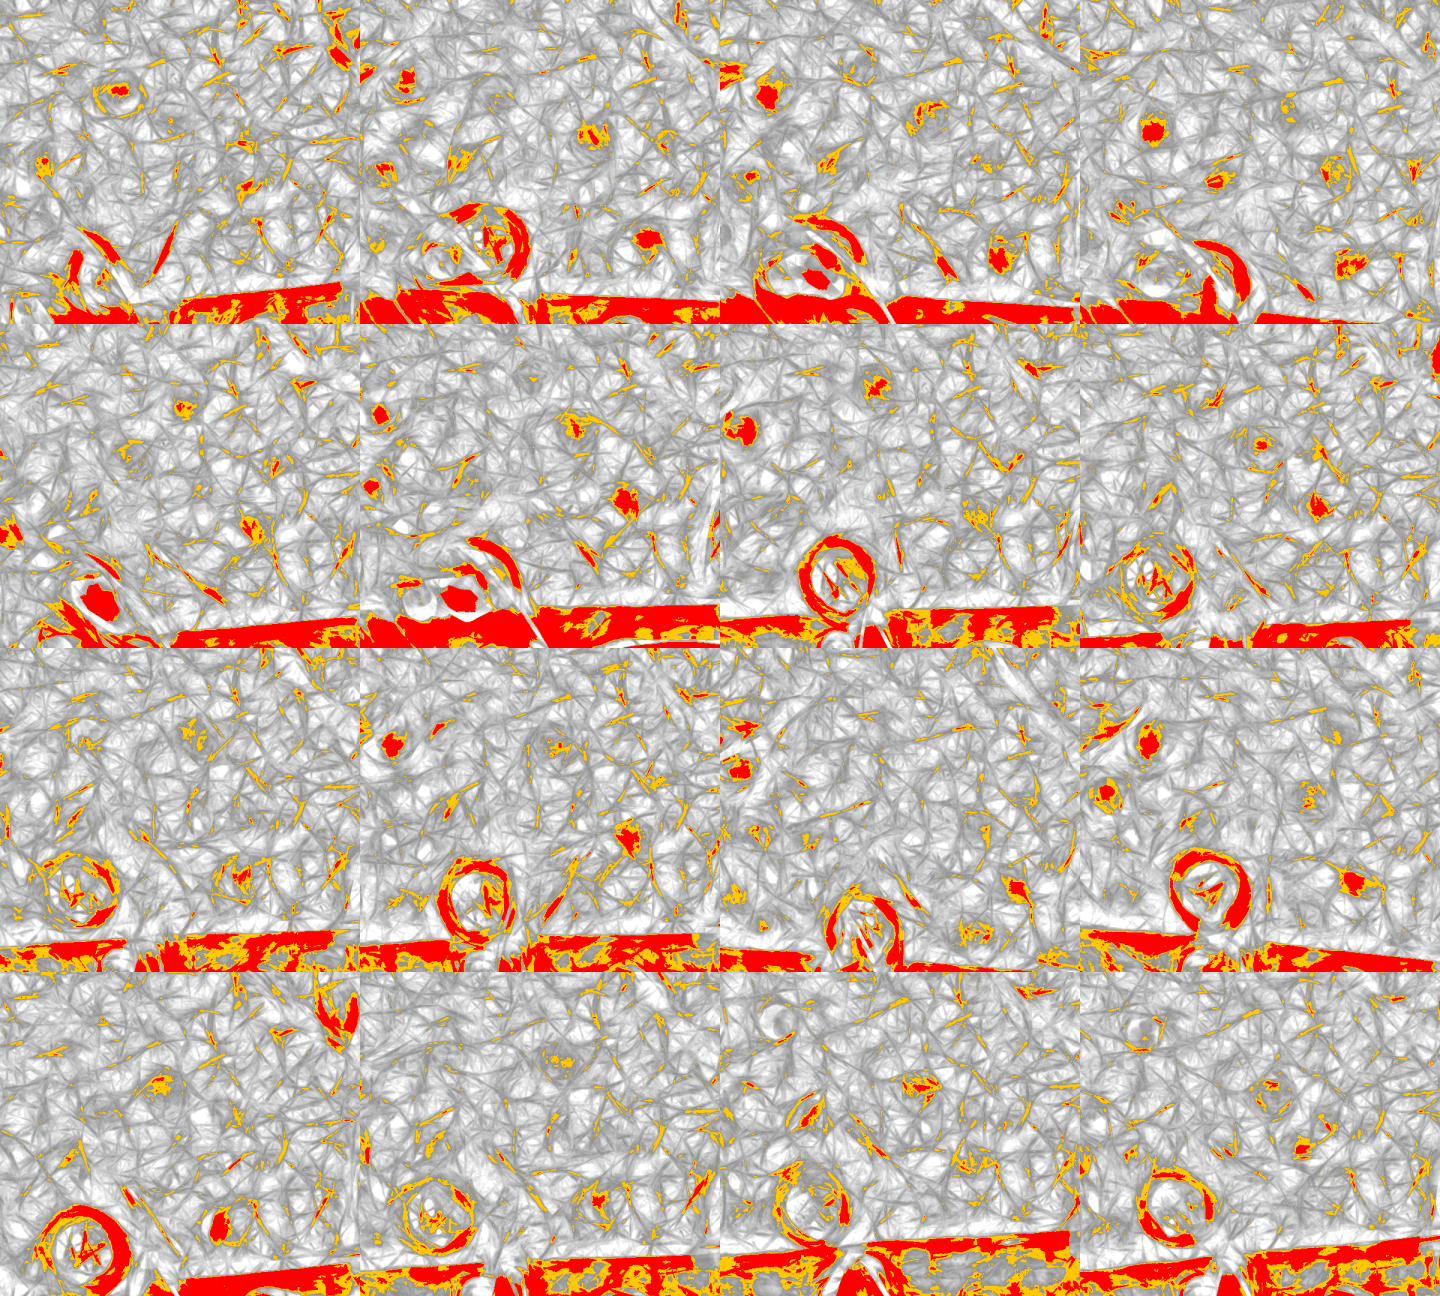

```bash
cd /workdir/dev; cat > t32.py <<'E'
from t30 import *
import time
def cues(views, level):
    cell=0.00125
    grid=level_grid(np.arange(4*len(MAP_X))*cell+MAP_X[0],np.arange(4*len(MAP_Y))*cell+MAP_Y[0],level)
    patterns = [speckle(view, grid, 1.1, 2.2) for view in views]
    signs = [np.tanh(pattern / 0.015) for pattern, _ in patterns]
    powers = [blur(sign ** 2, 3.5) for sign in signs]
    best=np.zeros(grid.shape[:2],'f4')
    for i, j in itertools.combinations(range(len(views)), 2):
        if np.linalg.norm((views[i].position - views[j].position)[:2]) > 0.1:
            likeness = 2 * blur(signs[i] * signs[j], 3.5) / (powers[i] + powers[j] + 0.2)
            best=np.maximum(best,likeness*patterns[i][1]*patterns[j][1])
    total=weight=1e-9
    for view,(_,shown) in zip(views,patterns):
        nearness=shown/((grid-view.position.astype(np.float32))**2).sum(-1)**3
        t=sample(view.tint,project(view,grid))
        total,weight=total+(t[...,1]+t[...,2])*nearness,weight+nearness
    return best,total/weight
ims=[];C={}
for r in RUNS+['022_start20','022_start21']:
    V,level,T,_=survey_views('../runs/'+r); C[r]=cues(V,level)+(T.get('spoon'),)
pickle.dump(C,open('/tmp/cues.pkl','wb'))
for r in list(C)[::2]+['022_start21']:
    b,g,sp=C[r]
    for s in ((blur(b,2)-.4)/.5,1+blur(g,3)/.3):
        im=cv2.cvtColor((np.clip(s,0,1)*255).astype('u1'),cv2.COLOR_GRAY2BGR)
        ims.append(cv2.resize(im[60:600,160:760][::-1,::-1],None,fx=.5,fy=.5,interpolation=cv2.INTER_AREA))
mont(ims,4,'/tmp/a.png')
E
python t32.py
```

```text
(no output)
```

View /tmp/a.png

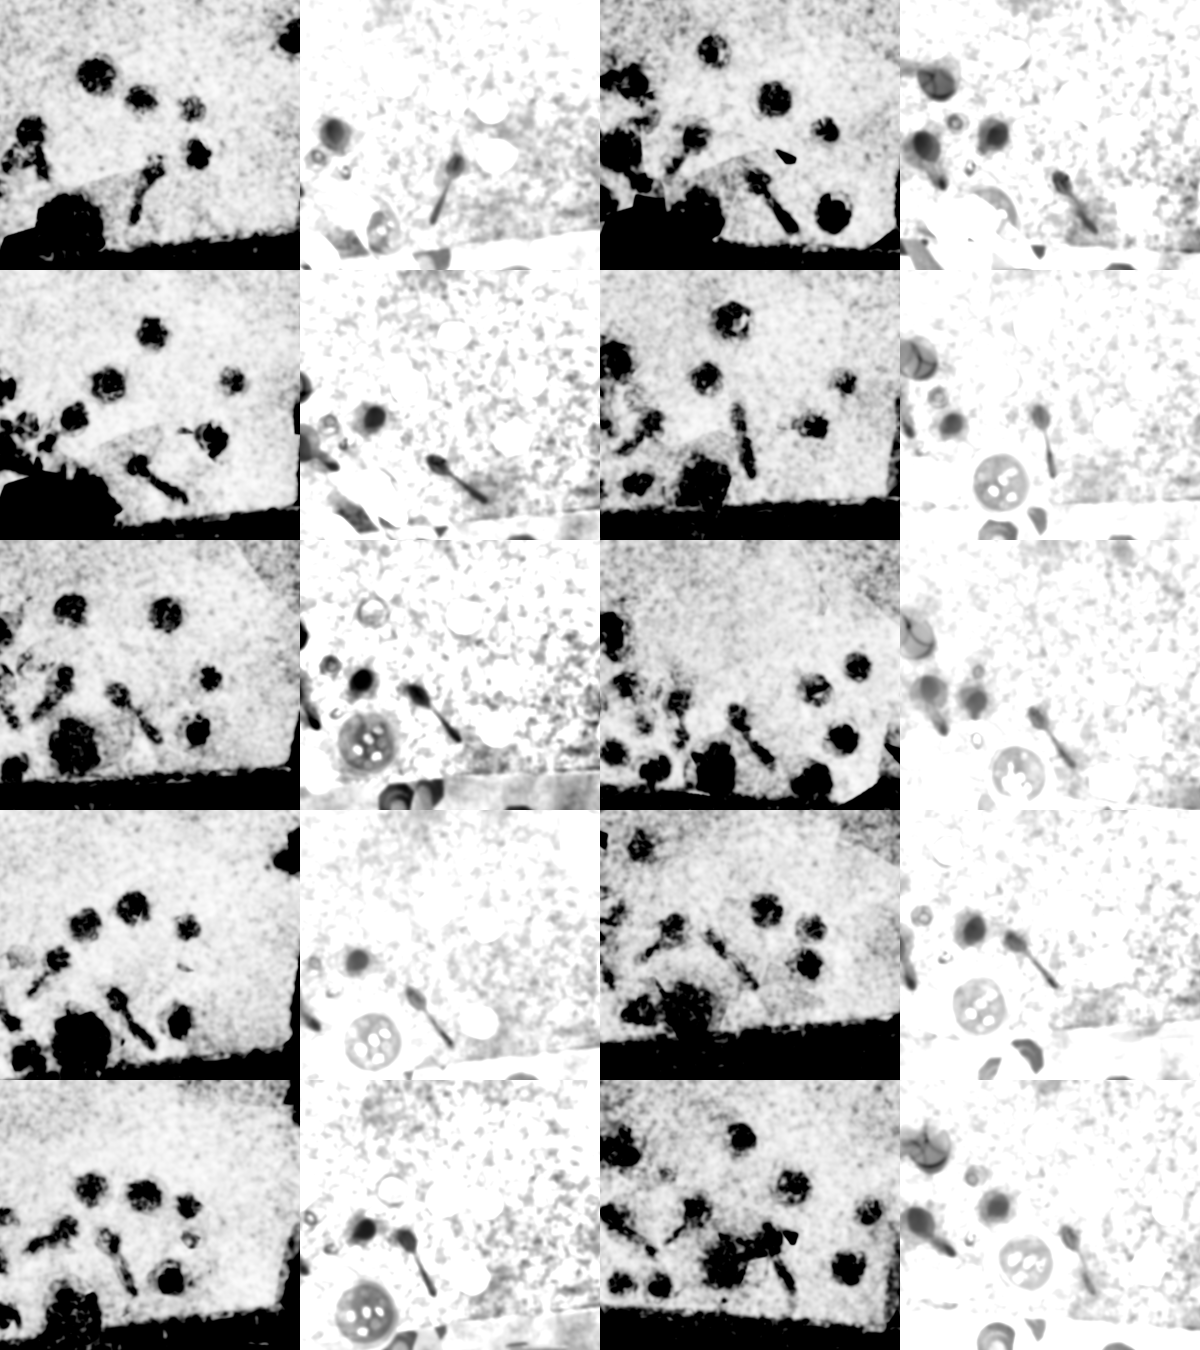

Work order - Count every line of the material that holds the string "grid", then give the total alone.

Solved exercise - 5